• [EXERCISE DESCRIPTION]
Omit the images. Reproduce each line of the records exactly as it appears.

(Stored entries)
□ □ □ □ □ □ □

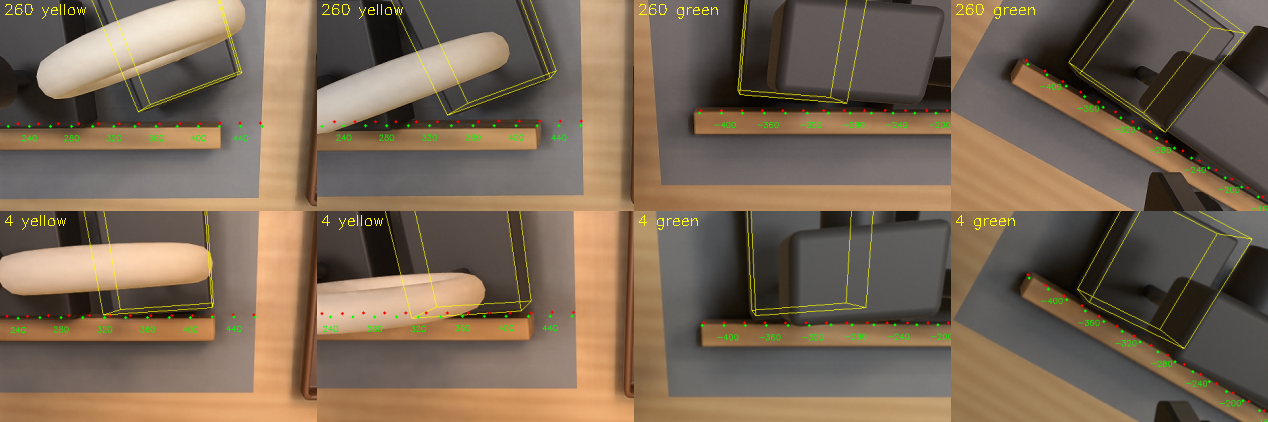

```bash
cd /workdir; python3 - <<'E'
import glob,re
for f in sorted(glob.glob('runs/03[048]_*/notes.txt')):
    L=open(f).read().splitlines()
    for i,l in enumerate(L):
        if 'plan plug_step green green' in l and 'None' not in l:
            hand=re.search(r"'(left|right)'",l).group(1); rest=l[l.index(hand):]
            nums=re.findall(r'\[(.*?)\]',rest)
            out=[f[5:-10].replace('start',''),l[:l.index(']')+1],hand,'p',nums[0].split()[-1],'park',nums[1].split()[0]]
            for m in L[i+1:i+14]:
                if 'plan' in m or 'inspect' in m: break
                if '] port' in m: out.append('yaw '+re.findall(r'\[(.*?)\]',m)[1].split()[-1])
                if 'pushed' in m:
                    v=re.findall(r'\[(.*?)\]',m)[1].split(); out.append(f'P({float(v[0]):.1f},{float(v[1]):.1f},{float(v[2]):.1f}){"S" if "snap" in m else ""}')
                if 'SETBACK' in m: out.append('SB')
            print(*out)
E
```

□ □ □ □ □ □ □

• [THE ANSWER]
```bash
cd /workdir; python3 - <<'E'
import glob,re
for f in sorted(glob.glob('runs/03[048]_*/notes.txt')):
    L=open(f).read().splitlines()
    for i,l in enumerate(L):
        if 'plan plug_step green green' in l and 'None' not in l:
            hand=re.search(r"'(left|right)'",l).group(1); rest=l[l.index(hand):]
            nums=re.findall(r'\[(.*?)\]',rest)
            out=[f[5:-10].replace('start',''),l[:l.index(']')+1],hand,'p',nums[0].split()[-1],'park',nums[1].split()[0]]
            for m in L[i+1:i+14]:
                if 'plan' in m or 'inspect' in m: break
                if '] port' in m: out.append('yaw '+re.findall(r'\[(.*?)\]',m)[1].split()[-1])
                if 'pushed' in m:
                    v=re.findall(r'\[(.*?)\]',m)[1].split(); out.append(f'P({float(v[0]):.1f},{float(v[1]):.1f},{float(v[2]):.1f}){"S" if "snap" in m else ""}')
                if 'SETBACK' in m: out.append('SB')
            print(*out)
E
```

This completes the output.